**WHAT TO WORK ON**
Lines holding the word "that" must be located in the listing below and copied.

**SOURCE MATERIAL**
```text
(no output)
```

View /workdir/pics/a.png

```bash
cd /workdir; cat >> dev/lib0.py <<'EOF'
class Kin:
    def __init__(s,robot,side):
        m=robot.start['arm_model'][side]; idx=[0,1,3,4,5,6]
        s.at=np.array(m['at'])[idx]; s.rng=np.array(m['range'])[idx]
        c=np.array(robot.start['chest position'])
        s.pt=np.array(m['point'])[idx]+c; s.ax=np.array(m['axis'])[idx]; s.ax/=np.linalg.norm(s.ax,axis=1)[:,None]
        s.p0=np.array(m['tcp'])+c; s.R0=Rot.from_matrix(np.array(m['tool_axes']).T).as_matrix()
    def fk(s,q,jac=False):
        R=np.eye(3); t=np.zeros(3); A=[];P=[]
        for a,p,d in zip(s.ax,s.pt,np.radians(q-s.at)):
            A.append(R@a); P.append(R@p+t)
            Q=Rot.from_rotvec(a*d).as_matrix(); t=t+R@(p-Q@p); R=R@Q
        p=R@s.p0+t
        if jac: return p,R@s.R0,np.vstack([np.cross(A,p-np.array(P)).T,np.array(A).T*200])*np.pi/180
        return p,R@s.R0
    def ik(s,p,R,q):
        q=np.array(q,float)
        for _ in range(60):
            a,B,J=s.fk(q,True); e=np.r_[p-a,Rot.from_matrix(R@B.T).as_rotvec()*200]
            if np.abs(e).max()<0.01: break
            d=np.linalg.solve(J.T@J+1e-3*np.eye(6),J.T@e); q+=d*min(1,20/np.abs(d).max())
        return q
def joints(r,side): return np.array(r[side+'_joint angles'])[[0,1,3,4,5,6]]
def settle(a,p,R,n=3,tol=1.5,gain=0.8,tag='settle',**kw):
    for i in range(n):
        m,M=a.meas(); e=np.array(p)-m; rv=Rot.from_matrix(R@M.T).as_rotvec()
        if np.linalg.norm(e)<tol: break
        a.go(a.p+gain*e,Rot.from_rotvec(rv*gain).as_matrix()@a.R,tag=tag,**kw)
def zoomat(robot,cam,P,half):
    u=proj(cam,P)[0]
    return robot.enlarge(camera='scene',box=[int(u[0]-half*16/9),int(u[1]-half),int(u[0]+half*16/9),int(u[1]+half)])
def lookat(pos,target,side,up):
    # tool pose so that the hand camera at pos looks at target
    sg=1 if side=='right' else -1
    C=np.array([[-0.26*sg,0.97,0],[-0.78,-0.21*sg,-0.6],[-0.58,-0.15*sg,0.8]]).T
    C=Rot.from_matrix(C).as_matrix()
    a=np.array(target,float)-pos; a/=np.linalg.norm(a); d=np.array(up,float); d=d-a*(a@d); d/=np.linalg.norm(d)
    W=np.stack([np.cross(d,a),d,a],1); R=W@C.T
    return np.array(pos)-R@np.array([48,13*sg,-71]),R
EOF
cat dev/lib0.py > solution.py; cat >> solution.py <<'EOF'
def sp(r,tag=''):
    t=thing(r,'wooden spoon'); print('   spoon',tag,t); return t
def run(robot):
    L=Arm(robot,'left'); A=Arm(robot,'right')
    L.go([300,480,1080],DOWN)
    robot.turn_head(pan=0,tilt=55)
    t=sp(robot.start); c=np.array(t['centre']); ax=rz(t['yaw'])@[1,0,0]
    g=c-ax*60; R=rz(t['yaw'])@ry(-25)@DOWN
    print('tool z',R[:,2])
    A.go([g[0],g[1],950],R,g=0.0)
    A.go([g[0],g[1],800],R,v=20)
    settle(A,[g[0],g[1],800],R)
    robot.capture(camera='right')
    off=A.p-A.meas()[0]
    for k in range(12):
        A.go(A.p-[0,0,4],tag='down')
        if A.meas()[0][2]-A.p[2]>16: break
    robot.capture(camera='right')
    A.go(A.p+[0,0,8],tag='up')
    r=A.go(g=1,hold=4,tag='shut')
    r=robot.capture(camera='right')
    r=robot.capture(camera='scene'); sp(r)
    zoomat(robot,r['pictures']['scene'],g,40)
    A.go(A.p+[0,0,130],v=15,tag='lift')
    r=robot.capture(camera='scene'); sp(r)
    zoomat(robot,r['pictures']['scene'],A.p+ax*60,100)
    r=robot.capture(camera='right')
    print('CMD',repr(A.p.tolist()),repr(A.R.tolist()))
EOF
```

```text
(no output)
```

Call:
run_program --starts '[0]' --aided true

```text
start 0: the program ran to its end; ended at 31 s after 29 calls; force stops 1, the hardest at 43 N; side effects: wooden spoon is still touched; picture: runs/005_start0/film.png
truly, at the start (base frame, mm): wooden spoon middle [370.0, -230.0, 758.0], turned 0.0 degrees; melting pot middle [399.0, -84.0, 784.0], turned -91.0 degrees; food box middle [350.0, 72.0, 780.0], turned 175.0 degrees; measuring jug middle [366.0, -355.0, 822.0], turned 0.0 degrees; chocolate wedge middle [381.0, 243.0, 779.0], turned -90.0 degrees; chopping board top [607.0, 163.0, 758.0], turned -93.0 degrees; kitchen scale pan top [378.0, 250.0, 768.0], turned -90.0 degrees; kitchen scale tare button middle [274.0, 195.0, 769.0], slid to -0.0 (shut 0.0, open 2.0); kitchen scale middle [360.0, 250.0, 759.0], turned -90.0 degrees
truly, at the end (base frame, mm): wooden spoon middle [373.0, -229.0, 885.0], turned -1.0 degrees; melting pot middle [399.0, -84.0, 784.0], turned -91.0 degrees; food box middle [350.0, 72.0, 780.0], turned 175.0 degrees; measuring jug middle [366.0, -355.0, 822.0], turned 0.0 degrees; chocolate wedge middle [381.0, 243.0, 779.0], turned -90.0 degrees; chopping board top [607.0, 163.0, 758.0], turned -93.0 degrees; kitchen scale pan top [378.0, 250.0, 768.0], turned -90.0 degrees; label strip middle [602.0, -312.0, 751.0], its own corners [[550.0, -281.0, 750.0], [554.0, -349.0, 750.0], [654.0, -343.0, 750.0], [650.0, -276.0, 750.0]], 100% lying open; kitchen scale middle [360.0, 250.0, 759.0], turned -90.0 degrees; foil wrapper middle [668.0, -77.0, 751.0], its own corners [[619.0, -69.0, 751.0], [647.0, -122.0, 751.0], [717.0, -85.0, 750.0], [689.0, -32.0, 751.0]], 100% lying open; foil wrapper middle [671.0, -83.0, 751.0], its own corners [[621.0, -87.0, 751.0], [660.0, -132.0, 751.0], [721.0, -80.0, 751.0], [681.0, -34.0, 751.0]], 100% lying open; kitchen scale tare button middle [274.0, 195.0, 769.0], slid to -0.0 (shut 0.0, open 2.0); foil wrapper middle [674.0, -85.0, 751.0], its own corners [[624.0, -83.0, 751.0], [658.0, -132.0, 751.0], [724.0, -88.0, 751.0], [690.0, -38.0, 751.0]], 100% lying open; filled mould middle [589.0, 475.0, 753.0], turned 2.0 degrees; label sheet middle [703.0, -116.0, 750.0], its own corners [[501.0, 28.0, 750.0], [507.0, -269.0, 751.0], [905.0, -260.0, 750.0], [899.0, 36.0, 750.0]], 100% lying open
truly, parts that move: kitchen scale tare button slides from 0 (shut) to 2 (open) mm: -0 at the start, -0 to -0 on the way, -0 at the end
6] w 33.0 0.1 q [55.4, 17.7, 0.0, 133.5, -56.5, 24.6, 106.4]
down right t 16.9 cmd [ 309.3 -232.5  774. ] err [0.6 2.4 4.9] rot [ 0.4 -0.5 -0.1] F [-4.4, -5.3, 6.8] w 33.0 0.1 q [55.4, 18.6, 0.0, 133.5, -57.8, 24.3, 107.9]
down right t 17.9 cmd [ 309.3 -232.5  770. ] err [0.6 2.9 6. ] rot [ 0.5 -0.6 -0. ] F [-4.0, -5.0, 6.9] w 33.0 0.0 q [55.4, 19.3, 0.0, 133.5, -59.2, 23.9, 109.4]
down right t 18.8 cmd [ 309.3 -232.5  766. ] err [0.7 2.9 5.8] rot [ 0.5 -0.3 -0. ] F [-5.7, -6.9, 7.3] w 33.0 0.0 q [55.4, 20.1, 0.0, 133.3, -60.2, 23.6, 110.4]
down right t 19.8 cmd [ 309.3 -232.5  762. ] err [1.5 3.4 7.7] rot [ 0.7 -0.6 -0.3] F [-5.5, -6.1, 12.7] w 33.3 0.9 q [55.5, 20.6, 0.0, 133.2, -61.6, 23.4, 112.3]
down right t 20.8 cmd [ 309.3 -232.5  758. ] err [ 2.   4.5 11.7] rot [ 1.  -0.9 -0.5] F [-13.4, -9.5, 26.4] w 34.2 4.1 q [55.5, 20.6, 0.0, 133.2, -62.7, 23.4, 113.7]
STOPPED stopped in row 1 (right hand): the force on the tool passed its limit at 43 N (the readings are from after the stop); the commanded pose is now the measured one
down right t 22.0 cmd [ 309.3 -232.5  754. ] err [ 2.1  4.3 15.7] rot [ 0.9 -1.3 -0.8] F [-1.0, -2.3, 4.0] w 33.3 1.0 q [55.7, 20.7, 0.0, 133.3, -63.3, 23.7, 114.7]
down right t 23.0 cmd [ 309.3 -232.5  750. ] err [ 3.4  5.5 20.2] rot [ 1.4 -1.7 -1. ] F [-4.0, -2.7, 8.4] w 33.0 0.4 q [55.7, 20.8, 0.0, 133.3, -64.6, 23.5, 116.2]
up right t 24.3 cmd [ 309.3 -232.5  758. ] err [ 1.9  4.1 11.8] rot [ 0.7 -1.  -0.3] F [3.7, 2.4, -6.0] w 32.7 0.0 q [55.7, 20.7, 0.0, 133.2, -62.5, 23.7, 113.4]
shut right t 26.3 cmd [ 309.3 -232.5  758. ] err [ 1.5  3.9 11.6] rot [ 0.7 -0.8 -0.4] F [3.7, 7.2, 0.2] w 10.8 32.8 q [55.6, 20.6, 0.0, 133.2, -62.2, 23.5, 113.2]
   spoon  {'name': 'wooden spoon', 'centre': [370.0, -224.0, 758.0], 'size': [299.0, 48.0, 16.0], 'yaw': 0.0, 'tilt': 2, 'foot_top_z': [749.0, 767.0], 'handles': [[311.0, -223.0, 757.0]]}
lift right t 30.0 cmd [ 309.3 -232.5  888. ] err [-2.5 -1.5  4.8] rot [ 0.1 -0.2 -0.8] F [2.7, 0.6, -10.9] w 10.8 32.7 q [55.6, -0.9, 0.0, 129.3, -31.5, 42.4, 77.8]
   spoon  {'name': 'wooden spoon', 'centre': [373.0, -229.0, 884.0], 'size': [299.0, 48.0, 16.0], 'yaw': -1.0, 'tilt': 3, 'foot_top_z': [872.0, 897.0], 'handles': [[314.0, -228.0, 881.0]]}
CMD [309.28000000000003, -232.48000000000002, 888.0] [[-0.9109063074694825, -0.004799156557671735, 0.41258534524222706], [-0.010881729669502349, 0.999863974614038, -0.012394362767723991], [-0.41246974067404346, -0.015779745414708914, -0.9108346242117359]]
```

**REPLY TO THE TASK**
    # tool pose so that the hand camera at pos looks at target
truly, parts that move: kitchen scale tare button slides from 0 (shut) to 2 (open) mm: -0 at the start, -0 to -0 on the way, -0 at the end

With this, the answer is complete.